Being just at the top of Cape Locks we would have to work through them as soon as we left and we realised that one thing we did have going for us was an excellent wi-fi signal, with a Rugby World Cup semi-final kicking off at nine o’clock in the morning. Watching TV at this time doesn’t feel quite right somehow. Under the circumstances, however, it seemed sensible to settle in and watch the match before setting out, by which time, hopefully, the rain would have eased off. As we all know, it was a fantastic performance from a side that had clearly reached the top of its game at exactly the right time to see off the All Blacks 19-7. This would surely have been more but for some dodgy video replay second guessing and a couple of missed kicks. Even then if we had not messed about with the lineout at just the wrong time it would certainly have been a whitewash.
Not knowing then, as we know now, that England had peaked too soon and would offer a sad shambling failure in the final a week later, we could bask in the warm glow of an unexpected victory for a few days. Just as well as, at the end of the match, the rain was undiminished and we needed all the warmth we could get as we headed down through the locks. Thankfully, there were only these two locks for the day and by the time we had reached Tesco Warwick at the Emscote Road Bridge the rain had at last stopped for a while, allowing us to moor up and do a last bit of shopping.
The Curse of the “Harry Hudson”
Our idle fellow travellers of the day before will have had to get up early and move on, whatever the weather, as their boat was due back at Kate Boats in Warwick early on Saturday morning. The turnaround must have been very swift as we were just about to finish lunch and cast off again when round the sharp left-hander under Bridge 46 came a very long narrowboat which pulled over and attempted to tie up behind us on the part of the off side bank intended to provide a buffer and a passing place for boats negotiating the tight, hidden bend.
We didn’t think too much of it and carried on down through Leamington Spa, now almost as familiar to us from the land as from the water. we got to Radford Semele in renewed afternoon drizzle by about half past three. This is a lovely spot in the summer with the canal sitting above a nature reserve, the River Leam running through that to the North and a fine, old church dominating the high ground opposite, to the South. The church looks as if it has stood there undisturbed for centuries and, indeed, parts of it date back to the eleventh century and Domesday.

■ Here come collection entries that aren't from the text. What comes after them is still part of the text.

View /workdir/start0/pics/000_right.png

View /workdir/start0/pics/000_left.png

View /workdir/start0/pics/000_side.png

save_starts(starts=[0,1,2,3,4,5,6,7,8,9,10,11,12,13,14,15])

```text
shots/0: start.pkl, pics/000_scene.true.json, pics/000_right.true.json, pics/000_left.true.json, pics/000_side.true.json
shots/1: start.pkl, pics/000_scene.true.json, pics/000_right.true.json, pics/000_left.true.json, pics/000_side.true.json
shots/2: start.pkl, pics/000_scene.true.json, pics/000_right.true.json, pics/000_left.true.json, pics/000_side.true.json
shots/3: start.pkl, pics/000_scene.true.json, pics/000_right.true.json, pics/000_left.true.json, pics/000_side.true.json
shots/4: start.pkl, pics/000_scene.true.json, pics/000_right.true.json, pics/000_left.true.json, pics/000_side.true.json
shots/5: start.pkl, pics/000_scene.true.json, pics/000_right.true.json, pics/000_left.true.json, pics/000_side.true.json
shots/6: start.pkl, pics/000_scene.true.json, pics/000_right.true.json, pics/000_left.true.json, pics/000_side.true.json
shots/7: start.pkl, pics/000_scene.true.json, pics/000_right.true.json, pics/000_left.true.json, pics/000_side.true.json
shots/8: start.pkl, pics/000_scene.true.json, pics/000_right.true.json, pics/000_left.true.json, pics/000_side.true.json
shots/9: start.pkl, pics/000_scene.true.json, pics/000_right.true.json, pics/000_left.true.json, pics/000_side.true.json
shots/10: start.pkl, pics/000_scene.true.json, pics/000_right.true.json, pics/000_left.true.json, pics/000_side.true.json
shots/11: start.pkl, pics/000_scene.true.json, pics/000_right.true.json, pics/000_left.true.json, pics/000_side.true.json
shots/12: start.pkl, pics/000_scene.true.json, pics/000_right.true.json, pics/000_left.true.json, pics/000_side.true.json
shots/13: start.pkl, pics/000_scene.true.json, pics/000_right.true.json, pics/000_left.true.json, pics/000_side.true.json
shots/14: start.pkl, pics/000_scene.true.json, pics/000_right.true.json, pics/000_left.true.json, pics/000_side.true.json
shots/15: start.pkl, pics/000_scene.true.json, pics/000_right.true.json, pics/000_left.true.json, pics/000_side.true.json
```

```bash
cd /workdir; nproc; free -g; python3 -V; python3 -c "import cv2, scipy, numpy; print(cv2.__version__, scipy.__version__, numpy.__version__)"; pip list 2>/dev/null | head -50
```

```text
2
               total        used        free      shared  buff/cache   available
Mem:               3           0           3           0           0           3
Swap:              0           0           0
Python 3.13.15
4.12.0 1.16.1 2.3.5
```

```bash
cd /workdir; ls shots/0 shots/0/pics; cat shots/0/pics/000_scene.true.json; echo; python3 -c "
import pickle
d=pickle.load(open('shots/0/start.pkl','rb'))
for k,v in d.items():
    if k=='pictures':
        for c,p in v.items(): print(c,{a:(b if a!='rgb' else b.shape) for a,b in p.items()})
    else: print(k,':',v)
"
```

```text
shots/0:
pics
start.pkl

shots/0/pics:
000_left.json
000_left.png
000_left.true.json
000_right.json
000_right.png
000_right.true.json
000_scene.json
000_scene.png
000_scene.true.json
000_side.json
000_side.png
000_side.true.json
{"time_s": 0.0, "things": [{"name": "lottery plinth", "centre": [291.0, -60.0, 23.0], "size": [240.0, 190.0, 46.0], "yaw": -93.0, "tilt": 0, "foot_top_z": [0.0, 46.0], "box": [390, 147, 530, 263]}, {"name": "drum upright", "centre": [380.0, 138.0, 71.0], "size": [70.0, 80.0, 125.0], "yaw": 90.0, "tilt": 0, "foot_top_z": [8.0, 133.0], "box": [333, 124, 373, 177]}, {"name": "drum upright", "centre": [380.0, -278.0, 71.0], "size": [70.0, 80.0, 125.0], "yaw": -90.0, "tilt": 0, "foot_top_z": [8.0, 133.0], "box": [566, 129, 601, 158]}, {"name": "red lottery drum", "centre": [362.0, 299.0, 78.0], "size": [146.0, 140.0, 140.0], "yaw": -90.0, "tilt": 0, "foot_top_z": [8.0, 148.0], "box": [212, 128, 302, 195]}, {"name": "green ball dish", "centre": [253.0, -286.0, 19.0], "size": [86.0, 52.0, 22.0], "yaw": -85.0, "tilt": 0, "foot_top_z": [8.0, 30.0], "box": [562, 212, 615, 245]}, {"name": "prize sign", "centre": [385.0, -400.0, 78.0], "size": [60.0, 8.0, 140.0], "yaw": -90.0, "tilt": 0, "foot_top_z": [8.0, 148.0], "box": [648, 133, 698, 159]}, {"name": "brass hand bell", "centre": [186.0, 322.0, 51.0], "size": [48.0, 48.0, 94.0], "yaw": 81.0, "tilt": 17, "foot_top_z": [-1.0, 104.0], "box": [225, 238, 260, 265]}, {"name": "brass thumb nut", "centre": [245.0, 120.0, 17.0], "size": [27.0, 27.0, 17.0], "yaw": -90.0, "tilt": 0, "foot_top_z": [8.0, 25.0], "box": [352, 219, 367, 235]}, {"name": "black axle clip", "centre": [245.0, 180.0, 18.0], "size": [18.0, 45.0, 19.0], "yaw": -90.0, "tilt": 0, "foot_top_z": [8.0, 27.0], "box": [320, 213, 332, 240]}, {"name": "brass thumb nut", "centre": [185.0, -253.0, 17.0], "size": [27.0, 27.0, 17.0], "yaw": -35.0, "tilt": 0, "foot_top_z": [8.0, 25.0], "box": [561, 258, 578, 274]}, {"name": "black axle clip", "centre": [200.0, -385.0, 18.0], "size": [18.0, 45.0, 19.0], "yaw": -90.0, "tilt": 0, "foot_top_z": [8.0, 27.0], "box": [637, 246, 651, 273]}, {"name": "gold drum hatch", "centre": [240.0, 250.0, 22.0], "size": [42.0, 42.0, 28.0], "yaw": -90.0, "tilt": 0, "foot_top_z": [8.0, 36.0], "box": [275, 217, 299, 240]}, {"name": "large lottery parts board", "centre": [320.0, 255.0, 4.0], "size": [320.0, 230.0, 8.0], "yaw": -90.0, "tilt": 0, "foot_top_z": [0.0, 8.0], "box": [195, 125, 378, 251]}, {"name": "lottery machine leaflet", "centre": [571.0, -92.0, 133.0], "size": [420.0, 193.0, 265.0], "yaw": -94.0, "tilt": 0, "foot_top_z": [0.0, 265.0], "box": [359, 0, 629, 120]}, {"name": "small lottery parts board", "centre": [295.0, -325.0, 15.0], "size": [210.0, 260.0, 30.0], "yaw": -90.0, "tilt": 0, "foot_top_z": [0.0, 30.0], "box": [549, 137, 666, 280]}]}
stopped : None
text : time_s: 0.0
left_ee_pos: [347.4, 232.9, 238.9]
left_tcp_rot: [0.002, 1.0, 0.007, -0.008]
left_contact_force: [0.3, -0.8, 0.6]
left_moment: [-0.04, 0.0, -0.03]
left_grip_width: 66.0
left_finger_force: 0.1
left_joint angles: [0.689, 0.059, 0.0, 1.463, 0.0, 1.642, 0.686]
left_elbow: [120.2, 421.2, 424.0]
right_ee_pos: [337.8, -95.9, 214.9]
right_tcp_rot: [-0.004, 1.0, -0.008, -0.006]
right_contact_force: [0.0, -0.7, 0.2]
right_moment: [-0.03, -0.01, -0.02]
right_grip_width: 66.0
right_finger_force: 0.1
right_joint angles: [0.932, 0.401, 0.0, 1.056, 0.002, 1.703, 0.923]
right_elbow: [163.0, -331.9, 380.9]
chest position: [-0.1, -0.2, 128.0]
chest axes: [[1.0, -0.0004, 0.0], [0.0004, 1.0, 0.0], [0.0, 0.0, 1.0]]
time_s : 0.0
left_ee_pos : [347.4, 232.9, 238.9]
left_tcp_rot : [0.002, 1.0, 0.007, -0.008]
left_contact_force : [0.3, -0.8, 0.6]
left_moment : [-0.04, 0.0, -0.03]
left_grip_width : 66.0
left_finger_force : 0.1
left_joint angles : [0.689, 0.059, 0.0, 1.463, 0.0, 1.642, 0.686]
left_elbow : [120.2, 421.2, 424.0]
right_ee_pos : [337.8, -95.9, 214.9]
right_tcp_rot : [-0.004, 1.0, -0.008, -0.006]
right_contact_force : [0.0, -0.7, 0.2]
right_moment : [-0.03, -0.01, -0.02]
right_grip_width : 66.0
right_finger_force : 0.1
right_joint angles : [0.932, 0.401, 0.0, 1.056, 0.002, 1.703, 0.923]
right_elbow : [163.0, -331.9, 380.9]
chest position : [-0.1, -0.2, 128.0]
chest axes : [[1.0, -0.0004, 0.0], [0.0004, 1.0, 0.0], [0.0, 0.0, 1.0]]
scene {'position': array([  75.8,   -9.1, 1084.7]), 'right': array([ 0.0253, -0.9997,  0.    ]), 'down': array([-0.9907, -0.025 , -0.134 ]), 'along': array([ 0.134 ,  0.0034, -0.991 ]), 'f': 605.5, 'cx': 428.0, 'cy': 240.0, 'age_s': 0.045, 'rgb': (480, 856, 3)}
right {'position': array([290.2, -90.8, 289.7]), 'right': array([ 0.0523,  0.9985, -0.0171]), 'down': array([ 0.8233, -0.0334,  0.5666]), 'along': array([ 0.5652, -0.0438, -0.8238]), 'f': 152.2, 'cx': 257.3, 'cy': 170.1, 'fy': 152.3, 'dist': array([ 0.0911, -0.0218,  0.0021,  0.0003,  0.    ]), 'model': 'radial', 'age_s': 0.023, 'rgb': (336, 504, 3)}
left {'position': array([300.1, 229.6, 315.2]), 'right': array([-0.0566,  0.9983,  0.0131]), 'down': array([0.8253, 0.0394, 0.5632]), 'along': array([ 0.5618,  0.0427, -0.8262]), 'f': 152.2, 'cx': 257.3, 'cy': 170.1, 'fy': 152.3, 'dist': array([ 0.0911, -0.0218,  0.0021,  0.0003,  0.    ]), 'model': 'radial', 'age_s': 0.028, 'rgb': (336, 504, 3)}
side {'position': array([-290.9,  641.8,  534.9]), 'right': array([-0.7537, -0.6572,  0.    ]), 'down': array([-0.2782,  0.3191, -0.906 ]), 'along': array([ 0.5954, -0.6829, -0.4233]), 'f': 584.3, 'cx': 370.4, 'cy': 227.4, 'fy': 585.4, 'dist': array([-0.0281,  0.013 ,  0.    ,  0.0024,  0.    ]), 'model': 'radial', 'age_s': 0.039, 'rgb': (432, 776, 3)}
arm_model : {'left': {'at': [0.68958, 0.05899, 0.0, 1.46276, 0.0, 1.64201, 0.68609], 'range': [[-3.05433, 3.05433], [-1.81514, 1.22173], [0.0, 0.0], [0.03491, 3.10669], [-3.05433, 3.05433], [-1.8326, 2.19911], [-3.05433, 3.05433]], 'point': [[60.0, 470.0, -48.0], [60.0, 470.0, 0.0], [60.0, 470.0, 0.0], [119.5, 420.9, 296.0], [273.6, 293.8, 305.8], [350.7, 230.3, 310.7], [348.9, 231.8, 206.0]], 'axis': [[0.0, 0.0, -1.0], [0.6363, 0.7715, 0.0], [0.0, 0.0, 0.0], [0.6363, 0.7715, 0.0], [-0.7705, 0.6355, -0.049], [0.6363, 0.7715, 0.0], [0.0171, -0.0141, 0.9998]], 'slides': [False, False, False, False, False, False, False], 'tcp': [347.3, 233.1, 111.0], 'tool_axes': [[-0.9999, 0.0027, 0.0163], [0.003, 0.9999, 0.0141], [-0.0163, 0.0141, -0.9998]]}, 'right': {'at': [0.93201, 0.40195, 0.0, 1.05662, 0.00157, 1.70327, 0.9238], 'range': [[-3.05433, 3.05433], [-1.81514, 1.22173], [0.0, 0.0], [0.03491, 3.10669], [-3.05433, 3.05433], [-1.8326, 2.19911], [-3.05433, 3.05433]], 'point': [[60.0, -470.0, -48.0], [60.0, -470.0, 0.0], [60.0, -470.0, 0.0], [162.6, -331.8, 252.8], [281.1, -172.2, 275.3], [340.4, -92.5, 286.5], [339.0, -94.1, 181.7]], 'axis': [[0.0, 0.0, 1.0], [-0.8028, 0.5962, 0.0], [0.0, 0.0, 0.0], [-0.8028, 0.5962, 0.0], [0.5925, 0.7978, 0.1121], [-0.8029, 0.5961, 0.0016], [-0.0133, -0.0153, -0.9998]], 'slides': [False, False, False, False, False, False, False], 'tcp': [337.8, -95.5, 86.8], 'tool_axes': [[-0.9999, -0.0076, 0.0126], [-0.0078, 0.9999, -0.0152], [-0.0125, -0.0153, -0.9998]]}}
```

It turns out, however, that the whole thing was completely gutted by fire at Easter in 2008. The current building was restored and re-opened in 2013, looking much the same as it always had outside but with a considerably updated interior.
Sunday morning was quite the contrast. Temperatures dropped to 2°C overnight with a thick frost over the whole boat but the sun rose in a clear blue sky and stayed with us all day. The frost soon melted away and with a busy ten locks to get through over the next four miles the exercise was bound to warm us up.
We got up through Radford Bottom and the first two Fosse Locks and passed the “Harry Hudson” again, moored at a water point. As they were just about to reel in their hose, we said we would wait for them at the next lock. There was a lot more traffic around today. Some of it might be due to people who had been stuck indoors for days taking advantage of the weather but a good deal of it was going West, coming towards us. It mainly consisted of boats hired from bases at Stockton and Napton, which had presumably picked up their boats either on the Friday afternoon or Saturday morning and were out for the half term week.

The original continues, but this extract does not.